The Answer: Yes! The authors proved mathematically that even when objects are bouncing, spinning, and carrying momentum, the cold object still heats up faster than the hot object cools down.

The Metaphor: The Bouncing Ball in a Valley

To understand why this happens, imagine a ball in a valley (a potential energy landscape).

  1. The Setup: The bottom of the valley is the "target temperature."
  2. The Cold Ball: You drop the ball from a high cliff on the left side. It falls down, gains speed, and smashes into the bottom. Because it has inertia, it doesn't stop immediately; it shoots up the other side, slows down, and rolls back. It takes a chaotic, energetic path to settle.
  3. The Hot Ball: You drop the ball from a high cliff on the right side. It also falls, smashes, and bounces.

The Twist:
The paper shows that the "path" the cold ball takes to get to the bottom is more efficient than the hot ball's path.

  • Think of it like a dance. When the system is cold, the "dance moves" (the way the ball moves and spins) align perfectly to rush toward the target.
  • When the system is hot, the "dance moves" are a bit more chaotic and inefficient. The momentum causes the ball to overshoot the target more aggressively, wasting energy in the process of trying to settle.

The authors call this "Thermal Kinematics." It's like saying the cold system has a "head start" in its velocity, allowing it to overshoot the target quickly and settle faster, whereas the hot system gets stuck in a loop of overshooting and correcting.

The "Ghost" of Velocity

One of the most interesting parts of the paper is what happens when we try to ignore the speed (velocity) of the ball and only look at its position (where it is).

Usually, in physics, if you have a very heavy ball in thick syrup, we say "forget about the speed, it's zero." We just look at the position.

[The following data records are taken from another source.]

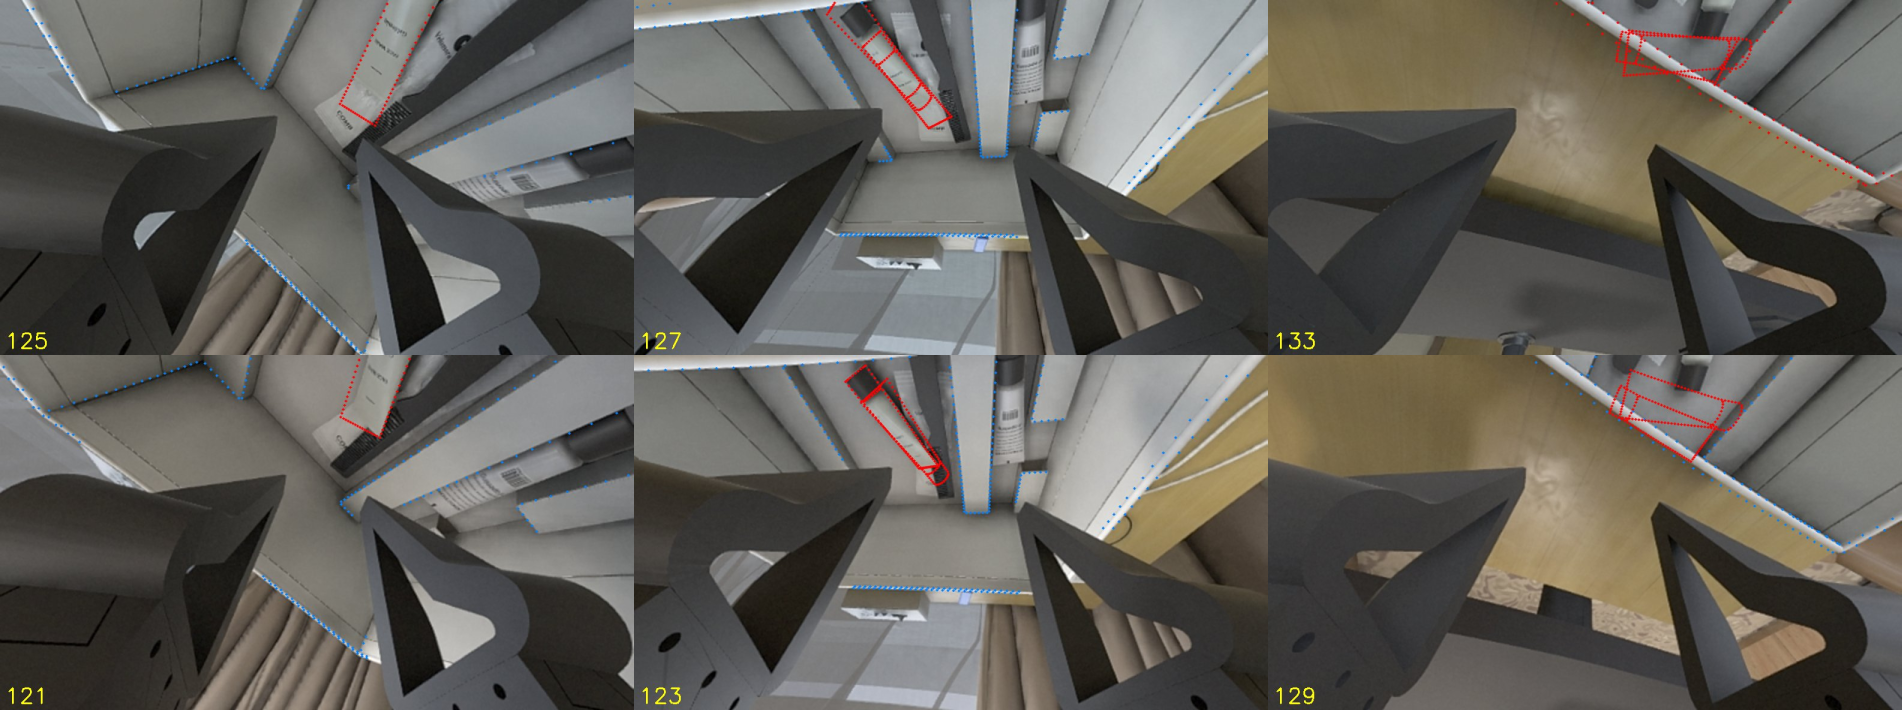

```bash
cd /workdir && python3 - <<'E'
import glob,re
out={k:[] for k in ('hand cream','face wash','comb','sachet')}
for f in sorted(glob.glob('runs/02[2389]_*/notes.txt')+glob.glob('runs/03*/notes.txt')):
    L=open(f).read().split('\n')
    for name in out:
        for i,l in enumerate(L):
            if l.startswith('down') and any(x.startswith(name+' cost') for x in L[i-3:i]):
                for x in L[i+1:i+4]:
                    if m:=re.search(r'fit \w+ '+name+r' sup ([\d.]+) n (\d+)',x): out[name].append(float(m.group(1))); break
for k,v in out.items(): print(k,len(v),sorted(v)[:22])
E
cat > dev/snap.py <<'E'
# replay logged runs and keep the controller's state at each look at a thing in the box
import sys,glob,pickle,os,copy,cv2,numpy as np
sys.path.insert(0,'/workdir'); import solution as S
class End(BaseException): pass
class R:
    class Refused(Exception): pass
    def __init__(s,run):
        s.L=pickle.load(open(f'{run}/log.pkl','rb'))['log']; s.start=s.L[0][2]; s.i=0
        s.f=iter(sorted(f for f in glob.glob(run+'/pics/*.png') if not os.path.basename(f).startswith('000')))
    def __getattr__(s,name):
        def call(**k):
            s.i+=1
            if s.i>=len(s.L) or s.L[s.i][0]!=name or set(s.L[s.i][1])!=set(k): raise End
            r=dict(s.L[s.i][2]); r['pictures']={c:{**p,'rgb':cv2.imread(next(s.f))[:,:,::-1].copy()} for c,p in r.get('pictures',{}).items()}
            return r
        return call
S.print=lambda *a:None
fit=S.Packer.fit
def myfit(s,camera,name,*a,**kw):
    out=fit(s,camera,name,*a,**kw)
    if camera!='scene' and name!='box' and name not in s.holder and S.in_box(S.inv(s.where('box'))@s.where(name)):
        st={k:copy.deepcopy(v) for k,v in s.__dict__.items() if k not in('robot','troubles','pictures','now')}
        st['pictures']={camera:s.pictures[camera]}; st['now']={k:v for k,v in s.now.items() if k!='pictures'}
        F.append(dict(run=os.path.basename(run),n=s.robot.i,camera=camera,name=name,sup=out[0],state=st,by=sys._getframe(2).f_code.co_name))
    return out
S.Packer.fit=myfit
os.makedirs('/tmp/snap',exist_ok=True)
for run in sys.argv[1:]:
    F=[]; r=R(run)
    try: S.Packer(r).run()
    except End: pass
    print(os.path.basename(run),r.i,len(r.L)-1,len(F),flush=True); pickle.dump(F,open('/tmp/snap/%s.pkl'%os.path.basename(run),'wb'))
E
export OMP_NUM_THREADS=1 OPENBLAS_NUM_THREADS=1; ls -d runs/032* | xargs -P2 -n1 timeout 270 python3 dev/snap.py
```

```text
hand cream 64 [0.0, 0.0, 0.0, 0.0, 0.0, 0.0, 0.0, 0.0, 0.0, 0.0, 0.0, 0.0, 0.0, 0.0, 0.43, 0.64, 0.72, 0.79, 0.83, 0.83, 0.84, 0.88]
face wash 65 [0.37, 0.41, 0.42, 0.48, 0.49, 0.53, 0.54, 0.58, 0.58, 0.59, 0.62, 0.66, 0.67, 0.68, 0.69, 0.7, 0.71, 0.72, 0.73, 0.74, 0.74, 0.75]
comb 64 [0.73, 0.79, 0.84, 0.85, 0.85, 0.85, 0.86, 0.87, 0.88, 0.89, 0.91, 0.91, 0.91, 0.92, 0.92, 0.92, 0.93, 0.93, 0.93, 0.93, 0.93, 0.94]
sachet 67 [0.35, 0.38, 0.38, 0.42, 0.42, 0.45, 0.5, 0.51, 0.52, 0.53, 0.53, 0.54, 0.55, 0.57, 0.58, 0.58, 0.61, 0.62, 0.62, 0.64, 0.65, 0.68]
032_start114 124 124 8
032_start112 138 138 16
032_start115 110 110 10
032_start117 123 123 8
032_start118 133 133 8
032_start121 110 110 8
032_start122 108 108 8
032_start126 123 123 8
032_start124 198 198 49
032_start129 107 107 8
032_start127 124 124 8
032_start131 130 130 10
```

  • The Paper's Surprise: Even if you pretend the speed doesn't exist (the "overdamped" limit), the memory of that speed still matters.
  • The Analogy: Imagine you are trying to calculate how much energy it took to move a car. If you only look at the distance traveled but ignore the fact that the car was speeding up and slowing down, your math will be wrong. The "ghost" of the velocity contributes to the energy budget even if you can't see the speed anymore.

The authors found that if you ignore the velocity, you miss a hidden chunk of energy that affects how fast the system relaxes. It's like trying to explain a car crash without mentioning that the car was moving; you can describe the damage, but you can't explain why it happened the way it did.

Why Does This Matter?

  1. It's Universal: This isn't just about coffee cups or balls. It applies to tiny particles, biological molecules, and even complex systems driven by external forces (like a motor).
  2. No "Local Equilibrium": Usually, we assume that if a system is relaxing, it passes through a series of calm, balanced states. This paper shows that it doesn't. The system is always in a state of "chaotic flux," mixing position and speed in complex ways that never look like a calm, balanced state until the very end.
  3. Better Engineering: If we want to build tiny heat engines (machines that run on temperature differences) or cool down computer chips faster, we need to understand this asymmetry. Knowing that "cold heats up faster" helps us design better protocols to control temperature.

Summary in One Sentence

Even when objects are bouncing and spinning with momentum (inertia), nature still has a bias: cold things heat up faster than hot things cool down, and this happens because the "dance" of position and speed is more efficient for heating than for cooling.